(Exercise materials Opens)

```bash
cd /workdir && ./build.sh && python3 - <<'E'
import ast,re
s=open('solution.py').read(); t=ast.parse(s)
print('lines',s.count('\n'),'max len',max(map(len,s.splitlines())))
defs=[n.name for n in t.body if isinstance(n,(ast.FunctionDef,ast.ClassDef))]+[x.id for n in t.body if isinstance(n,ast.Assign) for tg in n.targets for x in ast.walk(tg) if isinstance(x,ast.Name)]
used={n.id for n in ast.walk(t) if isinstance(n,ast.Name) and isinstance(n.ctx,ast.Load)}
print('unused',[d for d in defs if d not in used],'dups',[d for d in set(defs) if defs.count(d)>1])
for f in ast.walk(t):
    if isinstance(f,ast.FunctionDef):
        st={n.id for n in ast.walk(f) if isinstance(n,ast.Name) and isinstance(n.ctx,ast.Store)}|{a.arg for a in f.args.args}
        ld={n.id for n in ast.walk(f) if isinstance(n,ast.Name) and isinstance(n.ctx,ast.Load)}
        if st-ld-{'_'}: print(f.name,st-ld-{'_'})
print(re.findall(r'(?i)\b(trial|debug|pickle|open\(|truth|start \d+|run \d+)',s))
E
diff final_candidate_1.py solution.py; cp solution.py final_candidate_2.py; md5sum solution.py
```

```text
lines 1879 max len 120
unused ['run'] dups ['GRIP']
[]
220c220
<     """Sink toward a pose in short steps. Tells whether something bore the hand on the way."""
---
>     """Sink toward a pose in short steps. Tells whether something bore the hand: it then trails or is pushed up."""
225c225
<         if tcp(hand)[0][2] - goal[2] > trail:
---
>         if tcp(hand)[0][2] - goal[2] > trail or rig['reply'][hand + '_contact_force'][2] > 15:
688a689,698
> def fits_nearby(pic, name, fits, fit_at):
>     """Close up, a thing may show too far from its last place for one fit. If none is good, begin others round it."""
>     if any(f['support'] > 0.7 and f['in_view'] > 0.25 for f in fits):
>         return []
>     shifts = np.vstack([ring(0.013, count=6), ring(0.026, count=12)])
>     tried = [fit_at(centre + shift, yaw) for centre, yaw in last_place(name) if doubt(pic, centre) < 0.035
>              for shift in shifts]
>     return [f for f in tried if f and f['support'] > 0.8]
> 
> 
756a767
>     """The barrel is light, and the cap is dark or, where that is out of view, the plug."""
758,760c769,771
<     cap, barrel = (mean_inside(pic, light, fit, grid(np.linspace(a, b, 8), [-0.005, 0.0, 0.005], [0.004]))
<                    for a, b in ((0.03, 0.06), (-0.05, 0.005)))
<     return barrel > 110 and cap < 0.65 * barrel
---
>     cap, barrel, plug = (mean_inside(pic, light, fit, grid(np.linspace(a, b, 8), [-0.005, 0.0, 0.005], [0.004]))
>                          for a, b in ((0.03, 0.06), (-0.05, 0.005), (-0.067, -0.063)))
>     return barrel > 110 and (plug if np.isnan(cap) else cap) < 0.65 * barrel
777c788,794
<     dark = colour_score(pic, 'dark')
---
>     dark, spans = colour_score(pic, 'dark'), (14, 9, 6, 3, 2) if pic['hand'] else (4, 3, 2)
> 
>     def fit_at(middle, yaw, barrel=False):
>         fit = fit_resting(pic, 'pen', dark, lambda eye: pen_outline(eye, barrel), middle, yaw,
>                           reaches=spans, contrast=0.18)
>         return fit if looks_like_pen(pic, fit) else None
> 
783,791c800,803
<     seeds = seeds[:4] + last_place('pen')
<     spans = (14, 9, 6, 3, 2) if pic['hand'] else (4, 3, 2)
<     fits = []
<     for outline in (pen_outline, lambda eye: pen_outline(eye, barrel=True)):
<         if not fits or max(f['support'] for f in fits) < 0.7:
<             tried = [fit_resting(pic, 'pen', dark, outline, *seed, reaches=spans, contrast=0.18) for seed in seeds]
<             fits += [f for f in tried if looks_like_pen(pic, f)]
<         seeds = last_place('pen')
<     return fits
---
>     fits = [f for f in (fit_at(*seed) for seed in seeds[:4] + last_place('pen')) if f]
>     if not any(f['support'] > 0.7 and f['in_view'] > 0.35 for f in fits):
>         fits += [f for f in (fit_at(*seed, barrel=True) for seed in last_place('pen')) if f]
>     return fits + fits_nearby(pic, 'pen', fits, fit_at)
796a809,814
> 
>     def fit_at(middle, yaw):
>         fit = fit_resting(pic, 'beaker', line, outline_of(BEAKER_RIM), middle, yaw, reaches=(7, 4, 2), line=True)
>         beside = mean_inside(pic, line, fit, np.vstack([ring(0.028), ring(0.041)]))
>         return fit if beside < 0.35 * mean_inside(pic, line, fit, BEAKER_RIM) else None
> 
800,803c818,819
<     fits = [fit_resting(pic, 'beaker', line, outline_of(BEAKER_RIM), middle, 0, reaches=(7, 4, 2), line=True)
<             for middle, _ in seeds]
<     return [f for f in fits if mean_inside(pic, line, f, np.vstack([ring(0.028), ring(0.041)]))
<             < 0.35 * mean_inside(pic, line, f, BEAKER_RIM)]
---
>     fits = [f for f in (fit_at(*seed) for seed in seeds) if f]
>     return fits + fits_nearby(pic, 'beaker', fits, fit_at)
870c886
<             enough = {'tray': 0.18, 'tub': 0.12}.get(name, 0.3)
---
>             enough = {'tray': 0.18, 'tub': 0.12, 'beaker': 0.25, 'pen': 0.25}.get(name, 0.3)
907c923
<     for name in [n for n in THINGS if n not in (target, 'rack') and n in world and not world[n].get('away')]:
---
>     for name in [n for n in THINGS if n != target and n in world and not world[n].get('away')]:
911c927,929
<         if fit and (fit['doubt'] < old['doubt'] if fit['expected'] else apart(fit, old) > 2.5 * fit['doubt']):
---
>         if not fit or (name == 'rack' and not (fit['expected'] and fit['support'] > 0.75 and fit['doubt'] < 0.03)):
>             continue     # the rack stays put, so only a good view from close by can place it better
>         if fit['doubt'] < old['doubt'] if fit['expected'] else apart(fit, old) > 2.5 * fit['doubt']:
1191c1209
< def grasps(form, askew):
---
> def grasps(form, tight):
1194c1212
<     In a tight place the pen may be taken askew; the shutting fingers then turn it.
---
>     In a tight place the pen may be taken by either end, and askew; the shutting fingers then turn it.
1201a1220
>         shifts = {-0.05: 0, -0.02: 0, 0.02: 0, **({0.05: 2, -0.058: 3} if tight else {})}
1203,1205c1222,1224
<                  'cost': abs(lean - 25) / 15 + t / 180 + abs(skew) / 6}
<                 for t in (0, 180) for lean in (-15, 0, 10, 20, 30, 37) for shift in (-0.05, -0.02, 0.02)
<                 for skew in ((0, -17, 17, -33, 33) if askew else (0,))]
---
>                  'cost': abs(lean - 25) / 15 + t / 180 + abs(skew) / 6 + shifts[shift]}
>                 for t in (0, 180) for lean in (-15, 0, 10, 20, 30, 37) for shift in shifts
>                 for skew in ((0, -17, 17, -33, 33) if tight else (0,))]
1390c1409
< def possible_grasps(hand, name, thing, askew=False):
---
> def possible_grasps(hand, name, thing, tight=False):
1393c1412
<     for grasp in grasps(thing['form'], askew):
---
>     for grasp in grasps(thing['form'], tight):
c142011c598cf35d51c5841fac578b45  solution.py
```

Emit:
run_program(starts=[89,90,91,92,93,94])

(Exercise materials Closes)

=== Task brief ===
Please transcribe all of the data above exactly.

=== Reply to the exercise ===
```bash
cd /workdir && ./build.sh && python3 - <<'E'
import ast,re
s=open('solution.py').read(); t=ast.parse(s)
print('lines',s.count('\n'),'max len',max(map(len,s.splitlines())))
defs=[n.name for n in t.body if isinstance(n,(ast.FunctionDef,ast.ClassDef))]+[x.id for n in t.body if isinstance(n,ast.Assign) for tg in n.targets for x in ast.walk(tg) if isinstance(x,ast.Name)]
used={n.id for n in ast.walk(t) if isinstance(n,ast.Name) and isinstance(n.ctx,ast.Load)}
print('unused',[d for d in defs if d not in used],'dups',[d for d in set(defs) if defs.count(d)>1])
for f in ast.walk(t):
    if isinstance(f,ast.FunctionDef):
        st={n.id for n in ast.walk(f) if isinstance(n,ast.Name) and isinstance(n.ctx,ast.Store)}|{a.arg for a in f.args.args}
        ld={n.id for n in ast.walk(f) if isinstance(n,ast.Name) and isinstance(n.ctx,ast.Load)}
        if st-ld-{'_'}: print(f.name,st-ld-{'_'})
print(re.findall(r'(?i)\b(trial|debug|pickle|open\(|truth|start \d+|run \d+)',s))
E
diff final_candidate_1.py solution.py; cp solution.py final_candidate_2.py; md5sum solution.py
```

```text
lines 1879 max len 120
unused ['run'] dups ['GRIP']
[]
220c220
<     """Sink toward a pose in short steps. Tells whether something bore the hand on the way."""
---
>     """Sink toward a pose in short steps. Tells whether something bore the hand: it then trails or is pushed up."""
225c225
<         if tcp(hand)[0][2] - goal[2] > trail:
---
>         if tcp(hand)[0][2] - goal[2] > trail or rig['reply'][hand + '_contact_force'][2] > 15:
688a689,698
> def fits_nearby(pic, name, fits, fit_at):
>     """Close up, a thing may show too far from its last place for one fit. If none is good, begin others round it."""
>     if any(f['support'] > 0.7 and f['in_view'] > 0.25 for f in fits):
>         return []
>     shifts = np.vstack([ring(0.013, count=6), ring(0.026, count=12)])
>     tried = [fit_at(centre + shift, yaw) for centre, yaw in last_place(name) if doubt(pic, centre) < 0.035
>              for shift in shifts]
>     return [f for f in tried if f and f['support'] > 0.8]
> 
> 
756a767
>     """The barrel is light, and the cap is dark or, where that is out of view, the plug."""
758,760c769,771
<     cap, barrel = (mean_inside(pic, light, fit, grid(np.linspace(a, b, 8), [-0.005, 0.0, 0.005], [0.004]))
<                    for a, b in ((0.03, 0.06), (-0.05, 0.005)))
<     return barrel > 110 and cap < 0.65 * barrel
---
>     cap, barrel, plug = (mean_inside(pic, light, fit, grid(np.linspace(a, b, 8), [-0.005, 0.0, 0.005], [0.004]))
>                          for a, b in ((0.03, 0.06), (-0.05, 0.005), (-0.067, -0.063)))
>     return barrel > 110 and (plug if np.isnan(cap) else cap) < 0.65 * barrel
777c788,794
<     dark = colour_score(pic, 'dark')
---
>     dark, spans = colour_score(pic, 'dark'), (14, 9, 6, 3, 2) if pic['hand'] else (4, 3, 2)
> 
>     def fit_at(middle, yaw, barrel=False):
>         fit = fit_resting(pic, 'pen', dark, lambda eye: pen_outline(eye, barrel), middle, yaw,
>                           reaches=spans, contrast=0.18)
>         return fit if looks_like_pen(pic, fit) else None
> 
783,791c800,803
<     seeds = seeds[:4] + last_place('pen')
<     spans = (14, 9, 6, 3, 2) if pic['hand'] else (4, 3, 2)
<     fits = []
<     for outline in (pen_outline, lambda eye: pen_outline(eye, barrel=True)):
<         if not fits or max(f['support'] for f in fits) < 0.7:
<             tried = [fit_resting(pic, 'pen', dark, outline, *seed, reaches=spans, contrast=0.18) for seed in seeds]
<             fits += [f for f in tried if looks_like_pen(pic, f)]
<         seeds = last_place('pen')
<     return fits
---
>     fits = [f for f in (fit_at(*seed) for seed in seeds[:4] + last_place('pen')) if f]
>     if not any(f['support'] > 0.7 and f['in_view'] > 0.35 for f in fits):
>         fits += [f for f in (fit_at(*seed, barrel=True) for seed in last_place('pen')) if f]
>     return fits + fits_nearby(pic, 'pen', fits, fit_at)
796a809,814
> 
>     def fit_at(middle, yaw):
>         fit = fit_resting(pic, 'beaker', line, outline_of(BEAKER_RIM), middle, yaw, reaches=(7, 4, 2), line=True)
>         beside = mean_inside(pic, line, fit, np.vstack([ring(0.028), ring(0.041)]))
>         return fit if beside < 0.35 * mean_inside(pic, line, fit, BEAKER_RIM) else None
> 
800,803c818,819
<     fits = [fit_resting(pic, 'beaker', line, outline_of(BEAKER_RIM), middle, 0, reaches=(7, 4, 2), line=True)
<             for middle, _ in seeds]
<     return [f for f in fits if mean_inside(pic, line, f, np.vstack([ring(0.028), ring(0.041)]))
<             < 0.35 * mean_inside(pic, line, f, BEAKER_RIM)]
---
>     fits = [f for f in (fit_at(*seed) for seed in seeds) if f]
>     return fits + fits_nearby(pic, 'beaker', fits, fit_at)
870c886
<             enough = {'tray': 0.18, 'tub': 0.12}.get(name, 0.3)
---
>             enough = {'tray': 0.18, 'tub': 0.12, 'beaker': 0.25, 'pen': 0.25}.get(name, 0.3)
907c923
<     for name in [n for n in THINGS if n not in (target, 'rack') and n in world and not world[n].get('away')]:
---
>     for name in [n for n in THINGS if n != target and n in world and not world[n].get('away')]:
911c927,929
<         if fit and (fit['doubt'] < old['doubt'] if fit['expected'] else apart(fit, old) > 2.5 * fit['doubt']):
---
>         if not fit or (name == 'rack' and not (fit['expected'] and fit['support'] > 0.75 and fit['doubt'] < 0.03)):
>             continue     # the rack stays put, so only a good view from close by can place it better
>         if fit['doubt'] < old['doubt'] if fit['expected'] else apart(fit, old) > 2.5 * fit['doubt']:
1191c1209
< def grasps(form, askew):
---
> def grasps(form, tight):
1194c1212
<     In a tight place the pen may be taken askew; the shutting fingers then turn it.
---
>     In a tight place the pen may be taken by either end, and askew; the shutting fingers then turn it.
1201a1220
>         shifts = {-0.05: 0, -0.02: 0, 0.02: 0, **({0.05: 2, -0.058: 3} if tight else {})}
1203,1205c1222,1224
<                  'cost': abs(lean - 25) / 15 + t / 180 + abs(skew) / 6}
<                 for t in (0, 180) for lean in (-15, 0, 10, 20, 30, 37) for shift in (-0.05, -0.02, 0.02)
<                 for skew in ((0, -17, 17, -33, 33) if askew else (0,))]
---
>                  'cost': abs(lean - 25) / 15 + t / 180 + abs(skew) / 6 + shifts[shift]}
>                 for t in (0, 180) for lean in (-15, 0, 10, 20, 30, 37) for shift in shifts
>                 for skew in ((0, -17, 17, -33, 33) if tight else (0,))]
1390c1409
< def possible_grasps(hand, name, thing, askew=False):
---
> def possible_grasps(hand, name, thing, tight=False):
1393c1412
<     for grasp in grasps(thing['form'], askew):
---
>     for grasp in grasps(thing['form'], tight):
c142011c598cf35d51c5841fac578b45  solution.py
```

Emit:
run_program(starts=[89,90,91,92,93,94])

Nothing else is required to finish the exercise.